Essa assimetria cria incentivos que nem sempre favorecem a disseminação do conhecimento para além dos muros acadêmicos. Em um cenário marcado pela rápida circulação de informações e pela crescente influência das redes sociais, torna-se necessário valorizar, reconhecer e apoiar institucionalmente iniciativas de comunicação científica, extensão universitária e cultura, tanto pelas universidades quanto pelas agências de fomento.
A produção de conhecimento e sua comunicação à sociedade não devem ser vistas como atividades concorrentes, mas como dimensões complementares da missão universitária. Fortalecer a extensão e a divulgação científica é fortalecer a própria democracia e ampliar o impacto social dos investimentos públicos em ciência e educação.

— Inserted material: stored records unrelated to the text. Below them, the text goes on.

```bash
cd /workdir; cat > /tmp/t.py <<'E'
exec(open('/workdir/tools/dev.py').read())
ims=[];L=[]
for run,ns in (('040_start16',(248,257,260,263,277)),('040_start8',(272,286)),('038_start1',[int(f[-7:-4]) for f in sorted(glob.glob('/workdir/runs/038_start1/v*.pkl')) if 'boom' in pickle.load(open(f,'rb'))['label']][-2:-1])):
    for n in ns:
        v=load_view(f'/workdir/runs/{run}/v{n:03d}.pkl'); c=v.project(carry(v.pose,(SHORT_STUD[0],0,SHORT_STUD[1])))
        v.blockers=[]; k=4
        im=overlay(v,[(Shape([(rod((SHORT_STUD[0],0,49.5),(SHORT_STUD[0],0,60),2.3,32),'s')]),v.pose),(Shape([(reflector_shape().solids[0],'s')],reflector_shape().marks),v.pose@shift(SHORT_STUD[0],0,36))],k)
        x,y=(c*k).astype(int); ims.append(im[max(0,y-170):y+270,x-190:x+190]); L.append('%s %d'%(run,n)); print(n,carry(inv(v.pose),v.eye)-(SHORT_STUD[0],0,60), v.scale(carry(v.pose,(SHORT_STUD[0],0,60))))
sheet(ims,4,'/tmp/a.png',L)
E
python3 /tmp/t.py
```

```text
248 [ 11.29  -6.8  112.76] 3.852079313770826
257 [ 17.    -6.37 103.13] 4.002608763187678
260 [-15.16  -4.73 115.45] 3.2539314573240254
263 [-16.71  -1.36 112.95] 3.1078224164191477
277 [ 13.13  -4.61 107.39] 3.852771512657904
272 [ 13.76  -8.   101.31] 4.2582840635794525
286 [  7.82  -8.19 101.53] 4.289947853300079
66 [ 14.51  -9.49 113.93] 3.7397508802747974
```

Isso não significa substituir o artigo científico tradicional. Pelo contrário: o artigo acadêmico continua sendo a base da validação do conhecimento. O desafio contemporâneo consiste em complementar esse modelo com novas formas de comunicação — vídeos curtos, infográficos, podcasts, redes sociais e recursos baseados em inteligência artificial — capazes de ampliar o impacto social da pesquisa.
No campo da educação, esse desafio é ainda mais relevante. Em um ambiente saturado por informações e algoritmos, formar cidadãos capazes de interpretar evidências e distinguir fatos de opiniões tornou-se parte essencial da missão educacional.
O editorial da Nature traz, portanto, uma importante lição para universidades, agências de fomento e instituições científicas brasileiras: produzir conhecimento é fundamental, mas garantir sua circulação qualificada junto à sociedade é igualmente estratégico.
O Brasil precisa não apenas de mais ciência, mas também de melhor comunicação científica.
Nesse contexto, iniciativas de divulgação qualificada, como as desenvolvidas pelo IVEPESP, contribuem para fortalecer a cultura científica, ampliar o debate público baseado em evidências e aproximar a produção acadêmica das necessidades reais da sociedade.
A ciência do século XXI será cada vez mais aberta, digital e interativa. Cabe às instituições comprometidas com o conhecimento ocupar esses espaços com responsabilidade, credibilidade e compromisso com o interesse público.
O editorial da Nature lança um alerta global que encontra especial ressonância no Brasil. Se desejamos uma sociedade mais informada, inovadora e baseada em evidências, será necessário reequilibrar nossos sistemas de avaliação acadêmica, valorizando não apenas a excelência na produção científica, mas também a capacidade de comunicar conhecimento, promover cultura científica e estabelecer pontes permanentes entre universidade e sociedade.
Em um país marcado por profundas desigualdades educacionais e científicas, aproximar ciência e sociedade não é apenas uma estratégia de comunicação: é uma política pública essencial para o desenvolvimento nacional.